Mine has had a few issues but it's over 100,000 miles now.

Quite a few MRT gearboxes crunch between gears. Best to avoid those, but from personal experience (over the past 30,000 miles) it doesn't do anything but irritate you.

I've had issues with;

Strange banging noise from the engine (PH Wales meet). Turned out a bolt had somehow worked its way into the cambelt cover - no idea how it got in there. No harm done but one hell of a job to get it out.

Electrical-related engine cutouts. Had water getting into the wiring loom that runs past the body vent on the passenger side. Stripped down, dried out, re-wrapped no problem.

Misfire (current) insulation on the king lead has broken down.

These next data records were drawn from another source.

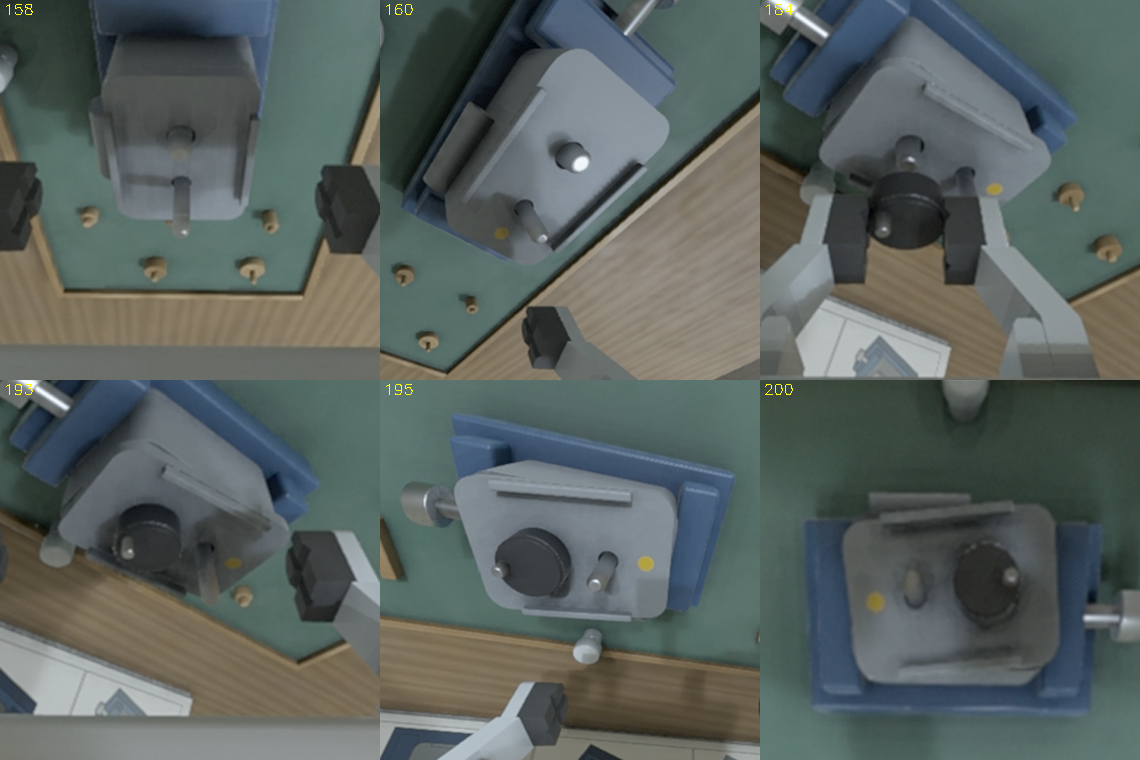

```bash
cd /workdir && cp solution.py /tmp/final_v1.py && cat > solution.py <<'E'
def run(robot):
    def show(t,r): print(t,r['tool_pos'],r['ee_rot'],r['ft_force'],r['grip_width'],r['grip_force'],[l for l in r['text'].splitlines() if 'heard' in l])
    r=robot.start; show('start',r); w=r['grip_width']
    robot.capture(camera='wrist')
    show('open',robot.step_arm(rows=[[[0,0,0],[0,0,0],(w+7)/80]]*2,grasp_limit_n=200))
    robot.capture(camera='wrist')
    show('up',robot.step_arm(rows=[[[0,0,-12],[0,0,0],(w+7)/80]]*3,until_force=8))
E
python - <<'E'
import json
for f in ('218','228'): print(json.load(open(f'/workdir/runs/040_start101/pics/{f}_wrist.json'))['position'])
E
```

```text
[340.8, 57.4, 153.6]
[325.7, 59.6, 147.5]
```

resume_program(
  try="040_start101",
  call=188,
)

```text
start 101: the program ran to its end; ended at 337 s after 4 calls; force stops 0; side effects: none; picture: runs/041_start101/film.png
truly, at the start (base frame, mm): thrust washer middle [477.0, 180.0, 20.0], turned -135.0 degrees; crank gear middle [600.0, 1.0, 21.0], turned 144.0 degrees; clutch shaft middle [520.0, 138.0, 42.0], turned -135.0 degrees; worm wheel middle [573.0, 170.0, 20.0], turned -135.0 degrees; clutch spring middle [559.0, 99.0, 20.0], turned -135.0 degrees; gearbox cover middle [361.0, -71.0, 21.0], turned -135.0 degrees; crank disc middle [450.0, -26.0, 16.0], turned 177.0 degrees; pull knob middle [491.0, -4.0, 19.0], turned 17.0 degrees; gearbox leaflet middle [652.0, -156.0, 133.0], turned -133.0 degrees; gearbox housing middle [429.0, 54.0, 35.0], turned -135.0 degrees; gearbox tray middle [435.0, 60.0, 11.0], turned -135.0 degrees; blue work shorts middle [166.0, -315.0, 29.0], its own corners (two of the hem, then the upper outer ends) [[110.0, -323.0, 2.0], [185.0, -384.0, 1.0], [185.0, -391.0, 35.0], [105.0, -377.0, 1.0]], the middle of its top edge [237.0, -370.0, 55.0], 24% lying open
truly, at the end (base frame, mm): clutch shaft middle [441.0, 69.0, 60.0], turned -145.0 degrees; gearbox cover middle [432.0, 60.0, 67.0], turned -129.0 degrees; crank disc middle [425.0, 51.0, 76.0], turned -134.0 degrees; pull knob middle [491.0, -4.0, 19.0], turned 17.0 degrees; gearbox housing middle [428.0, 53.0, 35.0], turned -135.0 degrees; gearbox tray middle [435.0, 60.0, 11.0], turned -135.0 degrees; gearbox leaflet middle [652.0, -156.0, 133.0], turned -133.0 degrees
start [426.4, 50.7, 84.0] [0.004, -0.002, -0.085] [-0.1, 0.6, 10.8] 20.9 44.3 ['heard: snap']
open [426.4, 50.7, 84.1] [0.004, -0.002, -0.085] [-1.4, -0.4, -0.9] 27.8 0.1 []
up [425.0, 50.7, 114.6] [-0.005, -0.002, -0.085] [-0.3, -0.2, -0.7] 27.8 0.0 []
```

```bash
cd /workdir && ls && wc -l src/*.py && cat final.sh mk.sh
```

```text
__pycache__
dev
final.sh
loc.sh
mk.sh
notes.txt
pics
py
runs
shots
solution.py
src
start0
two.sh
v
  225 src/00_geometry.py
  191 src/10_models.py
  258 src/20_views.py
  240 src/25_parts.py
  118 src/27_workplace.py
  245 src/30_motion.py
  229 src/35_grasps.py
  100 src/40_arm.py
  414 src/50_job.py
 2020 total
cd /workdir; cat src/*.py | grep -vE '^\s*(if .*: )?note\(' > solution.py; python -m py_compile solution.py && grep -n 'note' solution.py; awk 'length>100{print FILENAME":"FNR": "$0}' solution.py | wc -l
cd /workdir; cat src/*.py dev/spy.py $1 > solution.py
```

Gave me one hell of a shock. Don't doubt for a second that she'll be back on form when I replace it.

Air-con: front radiator corroded through.

Top half of the engine is getting loud now so it's probably due the tappet shims renewing (non-adjustable). Or it could just be the fact I run it on the thinnest synthetic oil she'll take in winter - it warms up faster that way and avoids wear on short trips.

Mine will do 28mpg on a motorway run, dropping to about 11 on a real thrash. Budget for a lot of high-octane fuel. Oil change is about £50 if you do it yourself. Always buy the filter from Toyota - they fitted quite a wide range for some reason. It turns out that mine takes the 'High-flow' option. Costs £9.60 + VAT so I'm not complaining. Halfrauds wanted £50!!!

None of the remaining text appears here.